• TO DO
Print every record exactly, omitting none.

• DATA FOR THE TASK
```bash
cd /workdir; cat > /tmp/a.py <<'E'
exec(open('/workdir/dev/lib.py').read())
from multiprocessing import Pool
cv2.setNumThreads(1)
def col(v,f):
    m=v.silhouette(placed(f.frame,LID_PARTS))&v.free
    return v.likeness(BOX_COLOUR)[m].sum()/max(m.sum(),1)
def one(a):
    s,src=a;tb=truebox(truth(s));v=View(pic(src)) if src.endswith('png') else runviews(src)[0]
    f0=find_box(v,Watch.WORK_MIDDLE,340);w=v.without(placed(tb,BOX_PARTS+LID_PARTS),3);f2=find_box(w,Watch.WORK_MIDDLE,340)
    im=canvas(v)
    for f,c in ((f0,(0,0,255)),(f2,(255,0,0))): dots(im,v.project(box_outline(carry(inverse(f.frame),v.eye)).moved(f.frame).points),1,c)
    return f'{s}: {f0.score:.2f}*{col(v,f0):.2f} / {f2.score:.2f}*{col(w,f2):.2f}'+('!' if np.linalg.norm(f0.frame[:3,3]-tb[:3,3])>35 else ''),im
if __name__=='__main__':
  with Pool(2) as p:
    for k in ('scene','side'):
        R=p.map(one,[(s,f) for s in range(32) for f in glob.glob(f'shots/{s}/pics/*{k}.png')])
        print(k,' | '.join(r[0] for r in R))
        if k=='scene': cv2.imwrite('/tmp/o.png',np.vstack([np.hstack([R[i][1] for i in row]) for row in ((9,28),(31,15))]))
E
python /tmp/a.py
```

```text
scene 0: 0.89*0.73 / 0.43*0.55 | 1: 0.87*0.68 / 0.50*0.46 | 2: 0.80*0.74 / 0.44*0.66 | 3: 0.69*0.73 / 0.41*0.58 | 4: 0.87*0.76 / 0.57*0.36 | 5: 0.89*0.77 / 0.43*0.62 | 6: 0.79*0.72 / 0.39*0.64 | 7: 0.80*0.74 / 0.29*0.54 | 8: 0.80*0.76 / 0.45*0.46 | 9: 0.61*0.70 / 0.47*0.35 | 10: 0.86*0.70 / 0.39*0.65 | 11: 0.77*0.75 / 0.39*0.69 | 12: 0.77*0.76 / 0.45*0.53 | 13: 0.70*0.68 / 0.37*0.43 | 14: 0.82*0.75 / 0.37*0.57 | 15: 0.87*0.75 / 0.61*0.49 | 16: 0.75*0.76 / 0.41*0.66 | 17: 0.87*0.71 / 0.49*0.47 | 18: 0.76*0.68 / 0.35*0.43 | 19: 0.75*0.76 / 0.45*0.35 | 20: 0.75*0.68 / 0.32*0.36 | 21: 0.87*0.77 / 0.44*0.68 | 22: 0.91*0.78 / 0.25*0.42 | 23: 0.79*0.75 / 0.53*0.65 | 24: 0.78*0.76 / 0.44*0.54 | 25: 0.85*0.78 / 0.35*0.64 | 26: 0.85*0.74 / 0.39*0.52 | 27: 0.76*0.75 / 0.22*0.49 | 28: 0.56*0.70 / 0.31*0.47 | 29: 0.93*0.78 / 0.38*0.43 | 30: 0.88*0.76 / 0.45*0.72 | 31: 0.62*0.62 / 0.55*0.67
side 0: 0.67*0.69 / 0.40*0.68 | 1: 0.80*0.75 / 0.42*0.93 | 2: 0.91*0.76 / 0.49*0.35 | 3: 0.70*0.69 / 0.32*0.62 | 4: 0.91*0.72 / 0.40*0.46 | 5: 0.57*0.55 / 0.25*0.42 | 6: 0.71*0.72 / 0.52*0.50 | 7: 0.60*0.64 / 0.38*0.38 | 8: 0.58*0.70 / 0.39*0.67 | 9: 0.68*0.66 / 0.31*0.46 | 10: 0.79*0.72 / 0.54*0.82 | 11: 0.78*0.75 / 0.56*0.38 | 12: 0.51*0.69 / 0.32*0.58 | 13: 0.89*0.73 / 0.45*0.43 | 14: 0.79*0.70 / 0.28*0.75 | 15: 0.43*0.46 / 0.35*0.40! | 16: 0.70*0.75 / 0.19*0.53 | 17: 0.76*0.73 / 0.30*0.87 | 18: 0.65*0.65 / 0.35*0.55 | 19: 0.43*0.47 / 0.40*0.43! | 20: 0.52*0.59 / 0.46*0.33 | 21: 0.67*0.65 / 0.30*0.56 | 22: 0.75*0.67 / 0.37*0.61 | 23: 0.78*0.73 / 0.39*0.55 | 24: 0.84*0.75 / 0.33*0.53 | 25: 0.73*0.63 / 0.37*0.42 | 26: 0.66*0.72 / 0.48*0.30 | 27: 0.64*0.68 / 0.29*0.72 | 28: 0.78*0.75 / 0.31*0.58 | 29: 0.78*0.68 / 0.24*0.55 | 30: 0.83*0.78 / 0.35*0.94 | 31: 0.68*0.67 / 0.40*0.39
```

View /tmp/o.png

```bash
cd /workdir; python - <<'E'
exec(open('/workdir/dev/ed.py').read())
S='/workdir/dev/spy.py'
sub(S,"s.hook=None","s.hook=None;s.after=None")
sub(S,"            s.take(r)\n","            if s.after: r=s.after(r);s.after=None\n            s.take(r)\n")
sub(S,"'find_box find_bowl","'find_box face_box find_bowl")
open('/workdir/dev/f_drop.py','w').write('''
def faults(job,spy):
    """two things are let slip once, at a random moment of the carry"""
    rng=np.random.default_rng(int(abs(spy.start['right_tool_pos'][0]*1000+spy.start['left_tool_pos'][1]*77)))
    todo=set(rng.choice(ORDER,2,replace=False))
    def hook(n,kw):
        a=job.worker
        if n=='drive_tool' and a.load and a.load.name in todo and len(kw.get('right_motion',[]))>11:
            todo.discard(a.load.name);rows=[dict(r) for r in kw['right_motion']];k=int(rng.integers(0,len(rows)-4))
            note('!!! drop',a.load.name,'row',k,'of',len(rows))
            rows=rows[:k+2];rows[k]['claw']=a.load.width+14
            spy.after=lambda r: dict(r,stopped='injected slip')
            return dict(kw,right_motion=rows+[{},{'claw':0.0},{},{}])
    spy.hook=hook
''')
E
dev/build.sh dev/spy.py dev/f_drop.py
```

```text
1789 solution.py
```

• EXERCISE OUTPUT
```bash
cd /workdir; cat > /tmp/a.py <<'E'
exec(open('/workdir/dev/lib.py').read())
from multiprocessing import Pool
cv2.setNumThreads(1)
def col(v,f):
    m=v.silhouette(placed(f.frame,LID_PARTS))&v.free
    return v.likeness(BOX_COLOUR)[m].sum()/max(m.sum(),1)
def one(a):
    s,src=a;tb=truebox(truth(s));v=View(pic(src)) if src.endswith('png') else runviews(src)[0]
    f0=find_box(v,Watch.WORK_MIDDLE,340);w=v.without(placed(tb,BOX_PARTS+LID_PARTS),3);f2=find_box(w,Watch.WORK_MIDDLE,340)
    im=canvas(v)
    for f,c in ((f0,(0,0,255)),(f2,(255,0,0))): dots(im,v.project(box_outline(carry(inverse(f.frame),v.eye)).moved(f.frame).points),1,c)
    return f'{s}: {f0.score:.2f}*{col(v,f0):.2f} / {f2.score:.2f}*{col(w,f2):.2f}'+('!' if np.linalg.norm(f0.frame[:3,3]-tb[:3,3])>35 else ''),im
if __name__=='__main__':
  with Pool(2) as p:
    for k in ('scene','side'):
        R=p.map(one,[(s,f) for s in range(32) for f in glob.glob(f'shots/{s}/pics/*{k}.png')])
        print(k,' | '.join(r[0] for r in R))
        if k=='scene': cv2.imwrite('/tmp/o.png',np.vstack([np.hstack([R[i][1] for i in row]) for row in ((9,28),(31,15))]))
E
python /tmp/a.py
```

```text
scene 0: 0.89*0.73 / 0.43*0.55 | 1: 0.87*0.68 / 0.50*0.46 | 2: 0.80*0.74 / 0.44*0.66 | 3: 0.69*0.73 / 0.41*0.58 | 4: 0.87*0.76 / 0.57*0.36 | 5: 0.89*0.77 / 0.43*0.62 | 6: 0.79*0.72 / 0.39*0.64 | 7: 0.80*0.74 / 0.29*0.54 | 8: 0.80*0.76 / 0.45*0.46 | 9: 0.61*0.70 / 0.47*0.35 | 10: 0.86*0.70 / 0.39*0.65 | 11: 0.77*0.75 / 0.39*0.69 | 12: 0.77*0.76 / 0.45*0.53 | 13: 0.70*0.68 / 0.37*0.43 | 14: 0.82*0.75 / 0.37*0.57 | 15: 0.87*0.75 / 0.61*0.49 | 16: 0.75*0.76 / 0.41*0.66 | 17: 0.87*0.71 / 0.49*0.47 | 18: 0.76*0.68 / 0.35*0.43 | 19: 0.75*0.76 / 0.45*0.35 | 20: 0.75*0.68 / 0.32*0.36 | 21: 0.87*0.77 / 0.44*0.68 | 22: 0.91*0.78 / 0.25*0.42 | 23: 0.79*0.75 / 0.53*0.65 | 24: 0.78*0.76 / 0.44*0.54 | 25: 0.85*0.78 / 0.35*0.64 | 26: 0.85*0.74 / 0.39*0.52 | 27: 0.76*0.75 / 0.22*0.49 | 28: 0.56*0.70 / 0.31*0.47 | 29: 0.93*0.78 / 0.38*0.43 | 30: 0.88*0.76 / 0.45*0.72 | 31: 0.62*0.62 / 0.55*0.67
side 0: 0.67*0.69 / 0.40*0.68 | 1: 0.80*0.75 / 0.42*0.93 | 2: 0.91*0.76 / 0.49*0.35 | 3: 0.70*0.69 / 0.32*0.62 | 4: 0.91*0.72 / 0.40*0.46 | 5: 0.57*0.55 / 0.25*0.42 | 6: 0.71*0.72 / 0.52*0.50 | 7: 0.60*0.64 / 0.38*0.38 | 8: 0.58*0.70 / 0.39*0.67 | 9: 0.68*0.66 / 0.31*0.46 | 10: 0.79*0.72 / 0.54*0.82 | 11: 0.78*0.75 / 0.56*0.38 | 12: 0.51*0.69 / 0.32*0.58 | 13: 0.89*0.73 / 0.45*0.43 | 14: 0.79*0.70 / 0.28*0.75 | 15: 0.43*0.46 / 0.35*0.40! | 16: 0.70*0.75 / 0.19*0.53 | 17: 0.76*0.73 / 0.30*0.87 | 18: 0.65*0.65 / 0.35*0.55 | 19: 0.43*0.47 / 0.40*0.43! | 20: 0.52*0.59 / 0.46*0.33 | 21: 0.67*0.65 / 0.30*0.56 | 22: 0.75*0.67 / 0.37*0.61 | 23: 0.78*0.73 / 0.39*0.55 | 24: 0.84*0.75 / 0.33*0.53 | 25: 0.73*0.63 / 0.37*0.42 | 26: 0.66*0.72 / 0.48*0.30 | 27: 0.64*0.68 / 0.29*0.72 | 28: 0.78*0.75 / 0.31*0.58 | 29: 0.78*0.68 / 0.24*0.55 | 30: 0.83*0.78 / 0.35*0.94 | 31: 0.68*0.67 / 0.40*0.39
```

View /tmp/o.png

```bash
cd /workdir; python - <<'E'
exec(open('/workdir/dev/ed.py').read())
S='/workdir/dev/spy.py'
sub(S,"s.hook=None","s.hook=None;s.after=None")
sub(S,"            s.take(r)\n","            if s.after: r=s.after(r);s.after=None\n            s.take(r)\n")
sub(S,"'find_box find_bowl","'find_box face_box find_bowl")
open('/workdir/dev/f_drop.py','w').write('''
def faults(job,spy):
    """two things are let slip once, at a random moment of the carry"""
    rng=np.random.default_rng(int(abs(spy.start['right_tool_pos'][0]*1000+spy.start['left_tool_pos'][1]*77)))
    todo=set(rng.choice(ORDER,2,replace=False))
    def hook(n,kw):
        a=job.worker
        if n=='drive_tool' and a.load and a.load.name in todo and len(kw.get('right_motion',[]))>11:
            todo.discard(a.load.name);rows=[dict(r) for r in kw['right_motion']];k=int(rng.integers(0,len(rows)-4))
            note('!!! drop',a.load.name,'row',k,'of',len(rows))
            rows=rows[:k+2];rows[k]['claw']=a.load.width+14
            spy.after=lambda r: dict(r,stopped='injected slip')
            return dict(kw,right_motion=rows+[{},{'claw':0.0},{},{}])
    spy.hook=hook
''')
E
dev/build.sh dev/spy.py dev/f_drop.py
```

```text
1789 solution.py
```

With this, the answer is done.